2023-03-06解雯倩马兴波山东工商学院山东烟台264000

名作欣赏 2023年3期
关键词:秦淮横波男权

⊙解雯倩 马兴波[山东工商学院,山东 烟台 264000]

顾媚和卞玉京皆是秦淮八艳当中的人物,年轻时在秦淮河一带极负盛名。

顾媚,字眉生,又名眉。《板桥杂记》中记载,顾媚体貌“庄妍靓雅,风度超群。鬓发如云,桃花满面。弓弯纤小,腰支轻亚”,又精通文史,擅长画兰花,“追步马守真,而姿容胜之,时人推为南曲第一”。卞玉京,即卞赛,一曰赛赛。“知书,工小楷,善画兰、鼓琴。喜作风枝袅娜,一落笔,画十余纸。”从对顾媚和卞玉京的记载可以看出,不论是才情还是样貌,顾媚和卞玉京都是不凡的。不同的是,顾媚的美是“庄妍靓雅,风度超群”,“南曲第一”的相貌自是众歌伎中的翘楚。卞玉京的美则是“长斋绣佛,清新脱俗”。

一、顾媚和卞玉京的结局所反映的女性觉醒意识的相似性

从世俗凡人理解的角度而言,顾媚的结局在秦淮八艳当中算“幸福”的结局。这种“幸福”是世俗意义上的幸福:丈夫疼爱,生活无忧。唯一可能有点遗憾的就是“无子”而女儿又早夭。《定山堂集》中有《花朝》一绝句,题下自注:“时有殇女之感,友沂、园次过慰。”其诗云:“隔岁云迷五岭斜,鹧鸪声里梦还家。那堪对酒花朝过,肠断东风落一花。”友沂指赵尔忭,园次指吴绮。集中还有《雪夜长椿寺为文漪礼忏,感悼四首》,第一首有“三年三哭少年人”句,自注:“前年爱女殇,去年今年连有内戚之痛。”

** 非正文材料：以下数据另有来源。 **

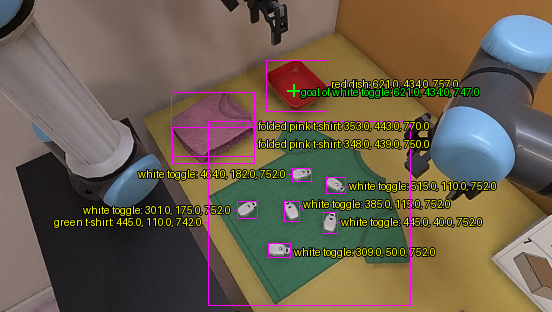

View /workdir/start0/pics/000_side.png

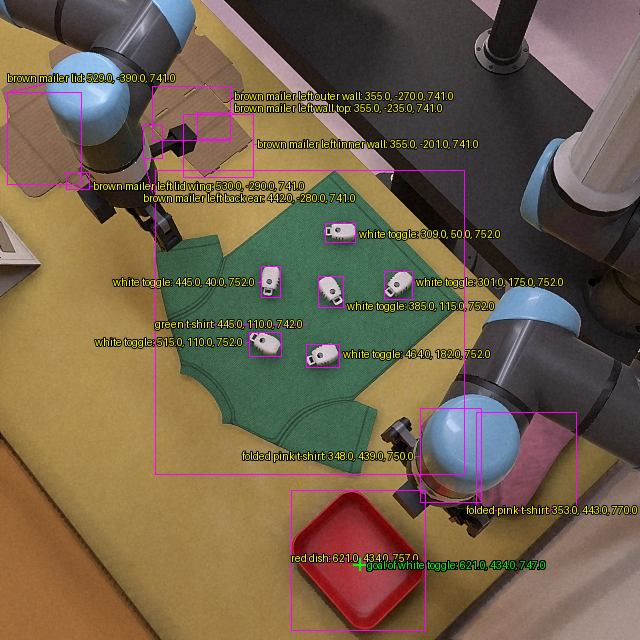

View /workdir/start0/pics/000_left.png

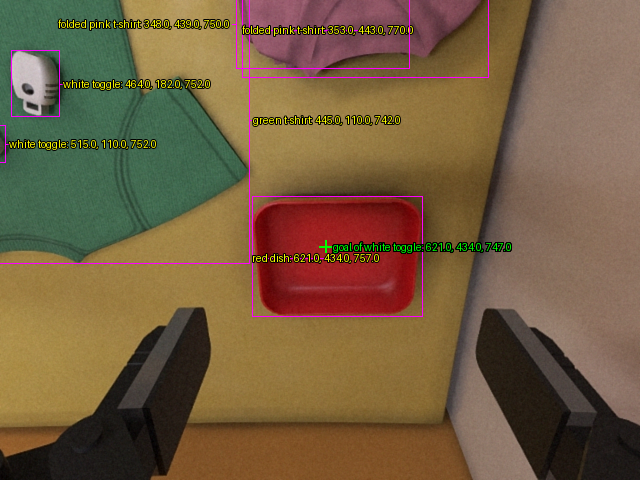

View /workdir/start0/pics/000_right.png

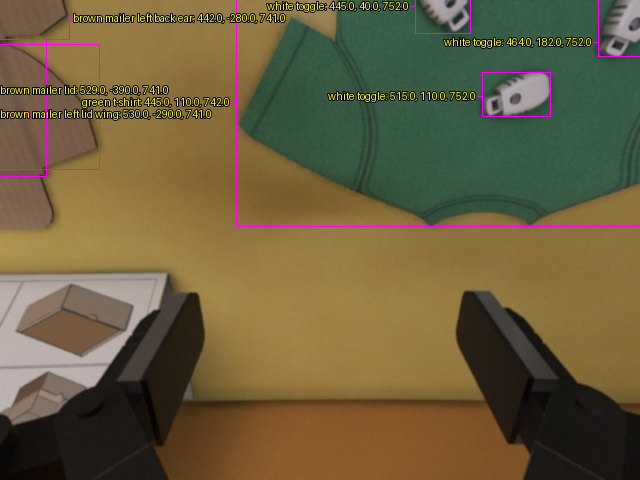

顾媚在历史上是一个备受争议的人物。顾媚的备受争议来源于龚鼎孳颇为有名的一句话,“我原欲死,奈小妾不肯何”。李自成攻陷京师以后,龚鼎孳没有以身殉国,而是入仕清朝为官,他把这一切归为顾横波不愿意死。但是《遇变纪略》中却记载:“顾归龚定山,官御史,李自成陷京师,谓龚曰:‘若能死乎?我先就缢。’龚不能用。”《清稗类钞》中也记载了这样一段故事:

龚芝麓嬖顾横波甚,然时为所制。一日,有仆以事至横波室,语笑间,龚排闼入,疑其有私,谓仆无礼,罚令长跪。及龚出,横波闭户大哭,以长斋礼佛不欲接见相要。龚再三劝慰,终不启扉,大窘。适钱牧斋以事至金陵,乞其作调人。横波曰:“渠能作孙孝威,则妾亦能作葛嫩耳!”钱嗒然。

由此可见,“奈小妾不肯何”是否如实确实有待商榷。正如鲁迅在《阿Q正传》里所讽刺的那样:“中国的男人,本来大半都可以做圣贤,可惜全被女人毁掉了。商是妲己闹亡的,周是褒姒弄坏的……虽然史无明文,我们也假定他因为女人,大约未必不会错;而董卓可的确是给貂蝉害死了。”但是值得肯定的是,在顾媚认为龚鼎孳明亡后出仕清朝于大节上有亏的情况下,她能直言不讳地说出“渠能作孙孝威,则妾亦能作葛嫩耳!”从顾横波的直言不讳与敢于挑战男权社会中,可见其女性意识的觉醒。

卞玉京的结局一开始在秦淮八艳中并无特殊之处:先有文人交好,后委身于人。令人惋惜的是,秦淮八艳大多都免不了一个红颜薄命的凄婉结局,顾媚“嗣后,还京师,以病死。吊者车数百乘,备极哀荣”。逝者已逝,身后的繁华也抵挡不住已逝的悲伤。马湘兰的死则是庸医误诊的结果,《马姬传》中载:

归未几,病暍已,病瘝下,皆不在死法中,医师妄投药,绝口不能进粥糜水食者,几半月。先是,姬家素佞佛,龛事黄金像满楼中,夜灯朝磬,奉齐已七年,将逝之前数日,召比丘礼梁武忏,焚旃檀龙脑,设桑门伊蒲之馔,令小娟(守真婢)掖而行,绕猊座胡跪膜拜,连数昼夜不止。趣使治木狸首,具矣,然后就汤沐浴,袷服中裙,悉用布。坐良久,暝然而化。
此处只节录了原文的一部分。